I’m an amateur photographer learning a little about food photography every day. Here are two lists of blogs that I find inspire and instruct:
My favorite food blogs for photography
My favorite food blogs for photography tips
What are your favorites blogs for food photography?
Pumpkin Mascarpone Cheesecake
(adapted from Cooking at the C.I.A.)
Serves 10 to 12
1 1/4 cups graham cracker crumbs
2 Tbsp sugar
2 Tbsp butter, melted
1 tsp egg white
1 1/2 lbs cream cheese, at room temperature
1 cup + 1 Tbsp packed brown sugar
1 3/4 cup pumpkin puree (I used canned)
1/2 tsp ground ginger
3/4 tsp ground cinnamon
1/2 tsp ground mace
Pinch of salt
9 oz mascarpone cheese
Prepare the cake pan: Preheat the oven to 325˚F. Butter the sides and bottom of a 10-inch cake pan and line the bottom with a circle of parchment paper. (I used a nonstick cake pan with no parchment paper and it unmolded just fine).
Make the crust: In a bowl, blend the graham cracker crumbs and sugar evenly with a fork. Add the melted butter and egg white and mix well. Press the graham mixture into the prepared cake pan to make an even bottom crust. Bake the crust until it is lightly toasted and set, about 8 minutes. Cool slightly.
Make the pumpkin filling: In a bowl, combine the cream cheese and brown sugar and with a hand-held mixer, mix on low speed until ingredients are very smooth. Don’t overbeat the mixture or you will incorporate too much air into the cheesecake. Add the pumpkin purée, ginger, cinnamon, mace, and salt and mix gently for 3 to 4 minutes, scraping down the sides and bottom of the bowl often, until the mixture is evenly blended. Add the mascarpone and mix gently for 2 to 3 minutes, scraping the bowl. Add the eggs and mix for 2 to 3 minutes, scraping the bowl as necessary.
Bake the cheesecake: Pour the pumpkin filling over the crust. Place the filled cake pan in a deep baking dish and set them on the oven rack. Add enough boiling water to the pan so that it comes up three-fourths of the way up the sides of the cake pan. Bake the cake for an hour and fifteen minutes, or until the center of the cake is lightly set. Carefully remove the cheesecake from the baking pan and cool it to room temperature. For safety’s sake, remove the pan of water from the oven after it has cooled. Refrigerate the cake for at least 8 hours before unmolding.

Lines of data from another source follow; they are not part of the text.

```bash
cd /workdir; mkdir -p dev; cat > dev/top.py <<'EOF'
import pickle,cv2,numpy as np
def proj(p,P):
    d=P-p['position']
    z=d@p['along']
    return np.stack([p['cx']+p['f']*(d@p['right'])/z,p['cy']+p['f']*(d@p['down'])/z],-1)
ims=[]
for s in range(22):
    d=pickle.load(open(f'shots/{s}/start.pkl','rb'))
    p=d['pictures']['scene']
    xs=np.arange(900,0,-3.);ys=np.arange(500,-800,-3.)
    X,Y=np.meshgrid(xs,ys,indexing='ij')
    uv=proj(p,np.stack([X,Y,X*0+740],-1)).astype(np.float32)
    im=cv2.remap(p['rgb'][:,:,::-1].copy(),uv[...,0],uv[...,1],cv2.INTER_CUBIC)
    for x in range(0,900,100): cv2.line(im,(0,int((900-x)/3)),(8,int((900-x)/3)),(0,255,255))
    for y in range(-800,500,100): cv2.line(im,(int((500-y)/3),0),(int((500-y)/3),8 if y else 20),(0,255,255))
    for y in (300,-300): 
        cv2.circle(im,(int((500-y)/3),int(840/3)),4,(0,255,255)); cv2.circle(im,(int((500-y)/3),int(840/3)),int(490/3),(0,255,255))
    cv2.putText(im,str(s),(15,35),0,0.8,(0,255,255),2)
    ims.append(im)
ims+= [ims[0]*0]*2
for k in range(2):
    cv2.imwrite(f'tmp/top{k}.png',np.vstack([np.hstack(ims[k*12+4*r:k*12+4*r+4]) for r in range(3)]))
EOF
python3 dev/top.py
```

Unmold the cake: Carefully lower the cake pan into a pan of hot water for a few seconds (I left mine in this bath for about one minutes and I also ran a butter knife around the perimeter of it, bearing down to the bottom so that the crust would also separate from the edge. Remember, I didn’t use any parchment paper). Invert the cake pan onto a plate, then invert the cake onto a serving plate.
Slice and serve the cake: Dust the cake with powdered sugar and garnish with chocolate shavings right before you are ready to serve it. (The powdered sugar does melt into the moist surface over time). To cut the cake, dip a sharp knife with a long, thin blade into very hot water. Wipe the blade dry and make a cut. For the neatest slices, repeat this process for each separate cut that is made.